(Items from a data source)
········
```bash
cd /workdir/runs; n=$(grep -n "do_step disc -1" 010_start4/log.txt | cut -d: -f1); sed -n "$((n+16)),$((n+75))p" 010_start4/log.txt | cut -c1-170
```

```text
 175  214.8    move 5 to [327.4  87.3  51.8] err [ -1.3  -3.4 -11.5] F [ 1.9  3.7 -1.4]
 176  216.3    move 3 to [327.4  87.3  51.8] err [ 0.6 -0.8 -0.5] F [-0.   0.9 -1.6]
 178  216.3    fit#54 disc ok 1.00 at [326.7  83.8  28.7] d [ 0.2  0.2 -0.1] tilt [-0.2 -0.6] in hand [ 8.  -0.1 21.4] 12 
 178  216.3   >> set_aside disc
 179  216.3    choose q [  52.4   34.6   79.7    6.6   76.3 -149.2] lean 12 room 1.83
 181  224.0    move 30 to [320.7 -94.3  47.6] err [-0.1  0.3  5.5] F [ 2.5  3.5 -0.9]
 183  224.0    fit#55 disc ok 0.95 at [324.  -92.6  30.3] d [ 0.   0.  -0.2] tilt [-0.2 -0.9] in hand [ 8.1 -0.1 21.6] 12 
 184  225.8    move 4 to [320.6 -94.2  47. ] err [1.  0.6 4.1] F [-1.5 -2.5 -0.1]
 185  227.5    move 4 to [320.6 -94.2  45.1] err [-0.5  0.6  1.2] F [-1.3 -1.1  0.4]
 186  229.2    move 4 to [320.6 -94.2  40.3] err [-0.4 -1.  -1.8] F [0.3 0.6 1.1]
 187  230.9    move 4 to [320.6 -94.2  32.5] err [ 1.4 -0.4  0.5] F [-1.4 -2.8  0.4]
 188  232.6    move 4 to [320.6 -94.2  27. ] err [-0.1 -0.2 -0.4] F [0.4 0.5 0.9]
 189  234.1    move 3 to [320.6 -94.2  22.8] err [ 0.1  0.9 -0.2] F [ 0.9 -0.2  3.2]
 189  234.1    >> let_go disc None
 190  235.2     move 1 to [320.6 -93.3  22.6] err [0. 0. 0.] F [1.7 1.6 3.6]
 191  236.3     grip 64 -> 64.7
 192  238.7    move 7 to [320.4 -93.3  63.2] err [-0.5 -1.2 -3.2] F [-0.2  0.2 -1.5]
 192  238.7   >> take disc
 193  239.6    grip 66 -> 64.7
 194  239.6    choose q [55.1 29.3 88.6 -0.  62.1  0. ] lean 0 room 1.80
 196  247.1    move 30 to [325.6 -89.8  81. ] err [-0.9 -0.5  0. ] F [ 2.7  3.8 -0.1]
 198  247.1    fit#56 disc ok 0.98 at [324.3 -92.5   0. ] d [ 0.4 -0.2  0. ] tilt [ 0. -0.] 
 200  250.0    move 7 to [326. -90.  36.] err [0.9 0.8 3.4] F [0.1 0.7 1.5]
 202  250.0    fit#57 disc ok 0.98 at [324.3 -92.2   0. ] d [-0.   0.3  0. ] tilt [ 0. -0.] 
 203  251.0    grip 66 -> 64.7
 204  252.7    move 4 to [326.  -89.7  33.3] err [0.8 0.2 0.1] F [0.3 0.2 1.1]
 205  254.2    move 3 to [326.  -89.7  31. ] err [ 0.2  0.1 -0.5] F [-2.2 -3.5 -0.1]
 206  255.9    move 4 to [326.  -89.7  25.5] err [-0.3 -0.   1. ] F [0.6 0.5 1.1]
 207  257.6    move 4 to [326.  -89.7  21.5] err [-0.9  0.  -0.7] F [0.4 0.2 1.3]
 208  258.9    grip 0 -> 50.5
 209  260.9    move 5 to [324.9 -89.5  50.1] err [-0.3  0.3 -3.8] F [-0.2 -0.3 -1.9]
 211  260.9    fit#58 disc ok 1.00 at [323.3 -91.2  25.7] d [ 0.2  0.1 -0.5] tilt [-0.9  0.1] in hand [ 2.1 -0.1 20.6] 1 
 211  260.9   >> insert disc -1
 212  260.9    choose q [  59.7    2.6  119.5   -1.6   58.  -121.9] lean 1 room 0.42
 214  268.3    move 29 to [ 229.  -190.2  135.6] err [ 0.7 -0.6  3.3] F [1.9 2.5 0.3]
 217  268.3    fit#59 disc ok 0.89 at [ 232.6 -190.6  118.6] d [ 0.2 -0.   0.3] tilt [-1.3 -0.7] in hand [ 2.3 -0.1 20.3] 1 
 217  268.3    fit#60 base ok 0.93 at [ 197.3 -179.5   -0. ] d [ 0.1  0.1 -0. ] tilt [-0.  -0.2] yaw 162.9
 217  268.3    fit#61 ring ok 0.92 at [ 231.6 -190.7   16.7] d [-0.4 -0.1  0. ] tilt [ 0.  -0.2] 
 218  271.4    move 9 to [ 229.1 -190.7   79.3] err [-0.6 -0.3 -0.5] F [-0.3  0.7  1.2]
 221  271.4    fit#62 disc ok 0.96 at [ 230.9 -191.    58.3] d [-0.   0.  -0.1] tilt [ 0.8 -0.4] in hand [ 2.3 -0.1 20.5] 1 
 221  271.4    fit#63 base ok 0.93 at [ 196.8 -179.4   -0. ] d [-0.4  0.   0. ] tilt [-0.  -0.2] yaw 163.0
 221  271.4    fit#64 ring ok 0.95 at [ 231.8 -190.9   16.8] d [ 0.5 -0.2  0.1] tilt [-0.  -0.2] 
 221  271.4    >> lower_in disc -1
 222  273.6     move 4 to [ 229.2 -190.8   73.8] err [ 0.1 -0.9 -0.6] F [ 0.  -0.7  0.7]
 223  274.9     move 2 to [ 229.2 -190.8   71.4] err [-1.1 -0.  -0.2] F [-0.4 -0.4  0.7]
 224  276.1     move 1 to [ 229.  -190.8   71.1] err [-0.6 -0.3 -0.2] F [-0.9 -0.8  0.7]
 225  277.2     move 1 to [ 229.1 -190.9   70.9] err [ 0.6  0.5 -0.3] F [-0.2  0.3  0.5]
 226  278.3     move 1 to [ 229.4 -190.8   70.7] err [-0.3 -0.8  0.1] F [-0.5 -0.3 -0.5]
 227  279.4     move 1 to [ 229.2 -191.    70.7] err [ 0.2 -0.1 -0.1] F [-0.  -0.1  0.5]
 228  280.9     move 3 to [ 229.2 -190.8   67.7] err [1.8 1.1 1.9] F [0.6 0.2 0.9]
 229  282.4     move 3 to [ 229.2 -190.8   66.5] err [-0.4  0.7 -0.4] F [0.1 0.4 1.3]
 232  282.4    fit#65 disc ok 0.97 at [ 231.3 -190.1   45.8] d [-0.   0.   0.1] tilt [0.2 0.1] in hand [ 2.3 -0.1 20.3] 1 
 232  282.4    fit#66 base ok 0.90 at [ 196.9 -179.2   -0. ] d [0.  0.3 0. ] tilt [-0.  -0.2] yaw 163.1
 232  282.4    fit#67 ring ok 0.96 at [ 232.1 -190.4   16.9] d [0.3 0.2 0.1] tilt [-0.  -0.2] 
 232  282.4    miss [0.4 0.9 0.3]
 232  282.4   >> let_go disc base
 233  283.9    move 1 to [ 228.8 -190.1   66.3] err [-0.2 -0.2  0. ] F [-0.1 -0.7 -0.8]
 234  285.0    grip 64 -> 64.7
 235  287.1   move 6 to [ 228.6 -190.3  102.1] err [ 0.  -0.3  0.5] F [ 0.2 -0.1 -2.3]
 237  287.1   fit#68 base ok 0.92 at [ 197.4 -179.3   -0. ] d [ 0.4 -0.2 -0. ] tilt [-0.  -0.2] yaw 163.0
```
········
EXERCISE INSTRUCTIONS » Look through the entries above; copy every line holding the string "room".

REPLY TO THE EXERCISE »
 179  216.3    choose q [  52.4   34.6   79.7    6.6   76.3 -149.2] lean 12 room 1.83
 194  239.6    choose q [55.1 29.3 88.6 -0.  62.1  0. ] lean 0 room 1.80
 212  260.9    choose q [  59.7    2.6  119.5   -1.6   58.  -121.9] lean 1 room 0.42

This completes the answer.